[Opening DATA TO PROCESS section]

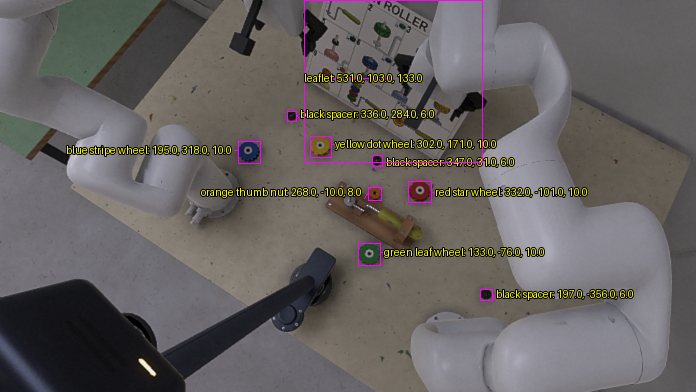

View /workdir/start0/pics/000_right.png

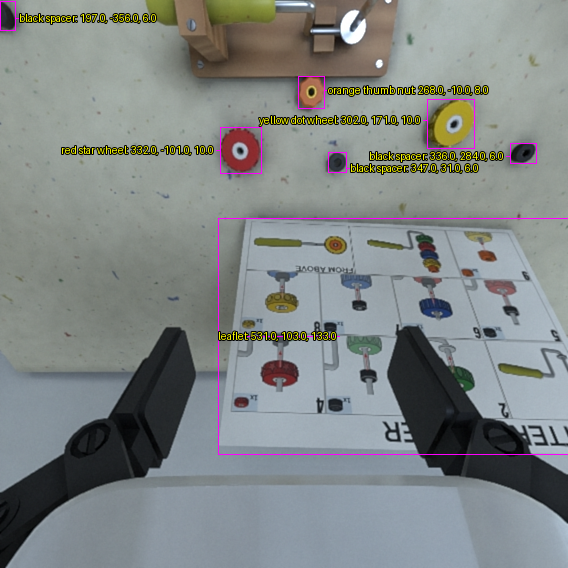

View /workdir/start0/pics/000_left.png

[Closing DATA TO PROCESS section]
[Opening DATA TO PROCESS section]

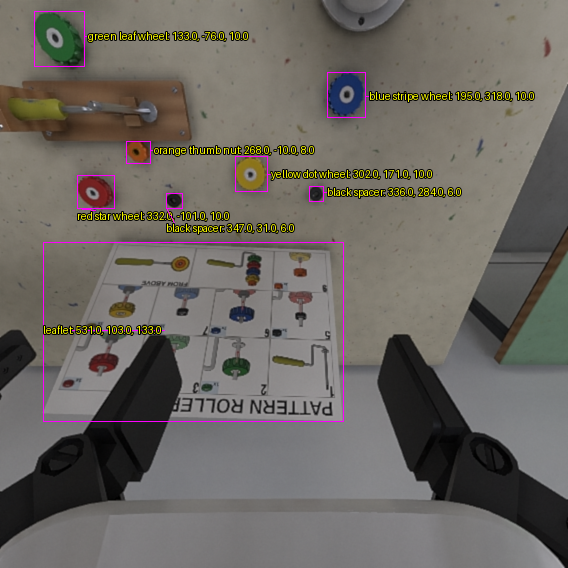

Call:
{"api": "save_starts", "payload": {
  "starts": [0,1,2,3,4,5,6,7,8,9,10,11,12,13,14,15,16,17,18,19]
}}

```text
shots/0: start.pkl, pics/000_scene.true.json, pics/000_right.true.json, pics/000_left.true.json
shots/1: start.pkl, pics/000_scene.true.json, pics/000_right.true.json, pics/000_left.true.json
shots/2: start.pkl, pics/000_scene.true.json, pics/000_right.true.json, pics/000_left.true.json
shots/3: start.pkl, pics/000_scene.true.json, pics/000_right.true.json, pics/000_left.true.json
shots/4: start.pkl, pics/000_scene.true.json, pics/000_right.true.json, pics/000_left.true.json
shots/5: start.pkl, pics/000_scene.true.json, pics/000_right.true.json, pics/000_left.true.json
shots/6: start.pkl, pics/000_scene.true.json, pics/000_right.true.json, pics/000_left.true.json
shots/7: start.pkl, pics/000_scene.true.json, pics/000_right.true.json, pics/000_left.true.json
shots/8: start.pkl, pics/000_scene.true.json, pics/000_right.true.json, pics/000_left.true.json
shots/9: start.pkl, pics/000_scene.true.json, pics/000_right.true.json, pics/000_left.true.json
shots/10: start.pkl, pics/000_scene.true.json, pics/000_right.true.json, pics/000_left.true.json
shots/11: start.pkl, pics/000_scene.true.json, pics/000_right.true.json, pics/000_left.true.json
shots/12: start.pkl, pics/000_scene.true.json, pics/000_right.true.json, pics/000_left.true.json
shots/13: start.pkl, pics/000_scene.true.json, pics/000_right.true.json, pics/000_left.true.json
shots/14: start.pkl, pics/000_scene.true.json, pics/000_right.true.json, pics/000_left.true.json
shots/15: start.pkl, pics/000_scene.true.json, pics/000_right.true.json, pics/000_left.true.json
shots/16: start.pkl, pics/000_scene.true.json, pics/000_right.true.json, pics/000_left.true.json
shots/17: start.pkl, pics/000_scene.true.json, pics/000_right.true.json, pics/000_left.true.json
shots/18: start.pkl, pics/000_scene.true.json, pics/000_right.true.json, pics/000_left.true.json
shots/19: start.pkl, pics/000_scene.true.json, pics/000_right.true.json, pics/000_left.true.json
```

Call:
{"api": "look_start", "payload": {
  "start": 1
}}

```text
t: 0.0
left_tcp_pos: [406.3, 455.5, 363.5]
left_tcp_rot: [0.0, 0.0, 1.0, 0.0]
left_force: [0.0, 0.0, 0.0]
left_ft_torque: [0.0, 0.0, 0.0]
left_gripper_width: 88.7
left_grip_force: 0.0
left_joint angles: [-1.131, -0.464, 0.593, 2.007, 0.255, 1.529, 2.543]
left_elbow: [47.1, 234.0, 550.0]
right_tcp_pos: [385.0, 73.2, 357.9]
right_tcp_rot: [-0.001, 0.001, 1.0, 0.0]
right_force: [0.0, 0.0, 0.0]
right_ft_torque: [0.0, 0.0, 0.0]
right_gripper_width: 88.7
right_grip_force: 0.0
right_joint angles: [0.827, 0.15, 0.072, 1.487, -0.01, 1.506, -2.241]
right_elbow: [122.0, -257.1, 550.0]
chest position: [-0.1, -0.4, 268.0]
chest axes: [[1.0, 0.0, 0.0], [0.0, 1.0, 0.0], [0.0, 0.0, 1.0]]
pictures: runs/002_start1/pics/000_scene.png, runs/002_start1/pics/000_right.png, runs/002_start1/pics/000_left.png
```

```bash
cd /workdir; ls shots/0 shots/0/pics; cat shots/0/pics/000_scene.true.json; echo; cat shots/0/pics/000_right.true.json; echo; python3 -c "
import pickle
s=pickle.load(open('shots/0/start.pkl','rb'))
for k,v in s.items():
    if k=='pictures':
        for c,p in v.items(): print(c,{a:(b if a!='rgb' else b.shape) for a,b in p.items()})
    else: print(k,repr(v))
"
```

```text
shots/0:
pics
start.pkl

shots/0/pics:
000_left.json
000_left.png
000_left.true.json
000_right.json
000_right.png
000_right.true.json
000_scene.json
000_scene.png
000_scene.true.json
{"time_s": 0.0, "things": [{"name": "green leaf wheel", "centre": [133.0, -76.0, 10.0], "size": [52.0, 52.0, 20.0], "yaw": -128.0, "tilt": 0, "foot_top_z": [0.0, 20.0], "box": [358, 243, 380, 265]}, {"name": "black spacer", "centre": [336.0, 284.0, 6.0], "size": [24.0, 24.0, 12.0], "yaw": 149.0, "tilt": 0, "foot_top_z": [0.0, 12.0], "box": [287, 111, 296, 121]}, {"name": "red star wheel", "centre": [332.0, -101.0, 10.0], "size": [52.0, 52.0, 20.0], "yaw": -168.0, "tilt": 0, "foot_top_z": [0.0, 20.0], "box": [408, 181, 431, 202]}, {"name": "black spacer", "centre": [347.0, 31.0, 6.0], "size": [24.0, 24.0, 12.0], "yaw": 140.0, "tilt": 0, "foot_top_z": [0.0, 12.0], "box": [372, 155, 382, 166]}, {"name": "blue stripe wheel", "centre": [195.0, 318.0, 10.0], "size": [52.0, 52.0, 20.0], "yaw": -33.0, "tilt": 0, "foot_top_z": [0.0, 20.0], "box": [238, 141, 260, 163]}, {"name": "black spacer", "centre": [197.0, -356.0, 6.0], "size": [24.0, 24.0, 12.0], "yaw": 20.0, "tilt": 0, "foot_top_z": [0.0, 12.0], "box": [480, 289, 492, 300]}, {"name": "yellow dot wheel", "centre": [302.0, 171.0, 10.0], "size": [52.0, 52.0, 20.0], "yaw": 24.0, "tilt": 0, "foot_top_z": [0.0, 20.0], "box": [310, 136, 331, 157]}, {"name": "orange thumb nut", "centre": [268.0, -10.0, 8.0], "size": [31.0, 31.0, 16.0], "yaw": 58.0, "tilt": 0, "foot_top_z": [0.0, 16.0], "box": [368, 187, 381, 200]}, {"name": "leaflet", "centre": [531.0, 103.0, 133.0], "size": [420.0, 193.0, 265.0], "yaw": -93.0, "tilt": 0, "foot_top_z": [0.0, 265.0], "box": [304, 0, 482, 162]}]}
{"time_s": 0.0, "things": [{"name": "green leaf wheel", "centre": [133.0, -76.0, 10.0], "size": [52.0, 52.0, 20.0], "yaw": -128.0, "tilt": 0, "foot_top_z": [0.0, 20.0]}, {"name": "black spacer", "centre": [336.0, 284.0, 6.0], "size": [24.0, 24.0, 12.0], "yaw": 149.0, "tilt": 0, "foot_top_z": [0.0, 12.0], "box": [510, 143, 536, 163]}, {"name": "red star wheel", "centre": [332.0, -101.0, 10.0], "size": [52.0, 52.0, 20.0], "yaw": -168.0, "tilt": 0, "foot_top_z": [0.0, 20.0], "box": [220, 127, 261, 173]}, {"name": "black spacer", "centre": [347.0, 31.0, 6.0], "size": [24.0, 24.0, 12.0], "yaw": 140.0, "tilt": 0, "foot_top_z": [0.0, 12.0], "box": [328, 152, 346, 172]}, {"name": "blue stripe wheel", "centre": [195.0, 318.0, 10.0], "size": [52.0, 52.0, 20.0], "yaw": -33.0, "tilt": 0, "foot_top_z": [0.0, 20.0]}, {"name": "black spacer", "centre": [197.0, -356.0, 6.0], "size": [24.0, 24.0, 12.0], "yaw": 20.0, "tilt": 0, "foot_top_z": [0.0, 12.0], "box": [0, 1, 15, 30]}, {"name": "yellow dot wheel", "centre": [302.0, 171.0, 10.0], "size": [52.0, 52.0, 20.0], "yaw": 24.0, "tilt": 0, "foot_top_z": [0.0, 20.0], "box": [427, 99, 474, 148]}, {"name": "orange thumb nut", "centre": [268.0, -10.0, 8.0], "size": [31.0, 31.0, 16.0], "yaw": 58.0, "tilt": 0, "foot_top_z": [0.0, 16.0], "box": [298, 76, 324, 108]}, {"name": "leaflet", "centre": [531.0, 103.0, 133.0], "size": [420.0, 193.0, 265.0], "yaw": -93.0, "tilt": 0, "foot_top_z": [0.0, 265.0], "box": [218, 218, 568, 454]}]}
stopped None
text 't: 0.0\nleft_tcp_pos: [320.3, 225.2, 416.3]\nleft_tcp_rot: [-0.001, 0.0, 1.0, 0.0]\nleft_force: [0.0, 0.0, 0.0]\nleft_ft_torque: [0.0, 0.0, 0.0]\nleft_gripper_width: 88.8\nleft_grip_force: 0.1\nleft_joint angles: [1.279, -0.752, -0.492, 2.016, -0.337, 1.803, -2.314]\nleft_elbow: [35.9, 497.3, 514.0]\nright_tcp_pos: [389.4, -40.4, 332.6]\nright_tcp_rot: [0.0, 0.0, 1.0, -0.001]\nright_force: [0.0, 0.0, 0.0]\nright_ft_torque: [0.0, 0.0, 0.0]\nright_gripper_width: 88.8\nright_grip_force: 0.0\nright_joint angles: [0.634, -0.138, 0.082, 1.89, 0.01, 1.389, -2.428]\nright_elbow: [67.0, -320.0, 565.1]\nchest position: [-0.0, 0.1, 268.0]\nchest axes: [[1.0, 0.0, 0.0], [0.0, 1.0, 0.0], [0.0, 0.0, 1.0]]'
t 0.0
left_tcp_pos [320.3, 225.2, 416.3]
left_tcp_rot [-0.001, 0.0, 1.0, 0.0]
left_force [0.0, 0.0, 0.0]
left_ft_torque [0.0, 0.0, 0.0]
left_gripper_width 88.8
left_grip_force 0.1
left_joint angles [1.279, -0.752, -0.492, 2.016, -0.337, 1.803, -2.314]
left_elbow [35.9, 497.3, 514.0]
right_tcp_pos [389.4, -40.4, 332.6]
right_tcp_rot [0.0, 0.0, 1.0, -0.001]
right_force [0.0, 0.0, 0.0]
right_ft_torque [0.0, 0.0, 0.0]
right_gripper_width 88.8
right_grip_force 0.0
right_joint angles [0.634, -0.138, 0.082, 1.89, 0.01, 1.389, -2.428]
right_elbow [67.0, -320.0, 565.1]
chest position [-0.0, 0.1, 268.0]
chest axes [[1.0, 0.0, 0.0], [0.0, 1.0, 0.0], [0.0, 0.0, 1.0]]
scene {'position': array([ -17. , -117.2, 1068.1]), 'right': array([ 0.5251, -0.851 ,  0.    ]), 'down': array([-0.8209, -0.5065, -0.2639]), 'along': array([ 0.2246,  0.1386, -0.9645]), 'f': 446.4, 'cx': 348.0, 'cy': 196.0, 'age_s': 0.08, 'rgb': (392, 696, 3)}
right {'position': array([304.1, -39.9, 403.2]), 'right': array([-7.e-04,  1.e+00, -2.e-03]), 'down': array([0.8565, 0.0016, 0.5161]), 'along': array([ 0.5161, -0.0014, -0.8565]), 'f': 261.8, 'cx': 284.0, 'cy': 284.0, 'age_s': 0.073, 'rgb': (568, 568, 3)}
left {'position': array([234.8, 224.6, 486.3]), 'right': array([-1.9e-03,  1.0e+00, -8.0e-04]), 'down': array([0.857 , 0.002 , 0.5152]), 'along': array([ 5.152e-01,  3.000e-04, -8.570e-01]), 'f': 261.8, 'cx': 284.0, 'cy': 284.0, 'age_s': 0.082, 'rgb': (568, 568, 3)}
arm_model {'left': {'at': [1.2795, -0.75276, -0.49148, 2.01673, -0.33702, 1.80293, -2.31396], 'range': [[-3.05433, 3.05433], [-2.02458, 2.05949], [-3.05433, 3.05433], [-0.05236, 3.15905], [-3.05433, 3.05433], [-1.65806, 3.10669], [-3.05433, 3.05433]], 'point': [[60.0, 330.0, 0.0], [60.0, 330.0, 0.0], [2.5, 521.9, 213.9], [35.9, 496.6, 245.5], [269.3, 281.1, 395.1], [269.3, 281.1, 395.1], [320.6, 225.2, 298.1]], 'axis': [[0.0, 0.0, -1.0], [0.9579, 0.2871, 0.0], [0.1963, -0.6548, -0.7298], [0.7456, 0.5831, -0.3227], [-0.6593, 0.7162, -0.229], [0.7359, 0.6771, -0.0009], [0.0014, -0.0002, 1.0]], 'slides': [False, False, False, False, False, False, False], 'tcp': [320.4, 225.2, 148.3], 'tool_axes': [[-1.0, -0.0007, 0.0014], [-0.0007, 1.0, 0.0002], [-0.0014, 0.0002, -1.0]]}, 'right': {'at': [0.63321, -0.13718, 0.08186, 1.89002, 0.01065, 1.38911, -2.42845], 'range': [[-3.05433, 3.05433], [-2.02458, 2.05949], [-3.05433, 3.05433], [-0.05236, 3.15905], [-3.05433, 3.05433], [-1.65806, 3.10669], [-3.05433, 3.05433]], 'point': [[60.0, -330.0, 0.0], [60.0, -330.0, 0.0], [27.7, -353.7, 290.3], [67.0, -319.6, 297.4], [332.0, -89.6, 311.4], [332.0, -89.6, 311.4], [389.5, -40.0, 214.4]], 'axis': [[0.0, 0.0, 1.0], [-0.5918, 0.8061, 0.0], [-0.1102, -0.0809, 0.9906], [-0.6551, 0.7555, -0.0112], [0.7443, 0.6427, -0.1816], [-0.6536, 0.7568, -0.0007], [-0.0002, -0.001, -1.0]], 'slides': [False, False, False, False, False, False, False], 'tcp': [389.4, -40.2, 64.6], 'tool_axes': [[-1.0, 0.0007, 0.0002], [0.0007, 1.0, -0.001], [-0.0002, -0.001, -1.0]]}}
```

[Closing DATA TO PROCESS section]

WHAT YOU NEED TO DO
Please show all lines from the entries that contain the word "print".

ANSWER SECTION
        for c,p in v.items(): print(c,{a:(b if a!='rgb' else b.shape) for a,b in p.items()})
    else: print(k,repr(v))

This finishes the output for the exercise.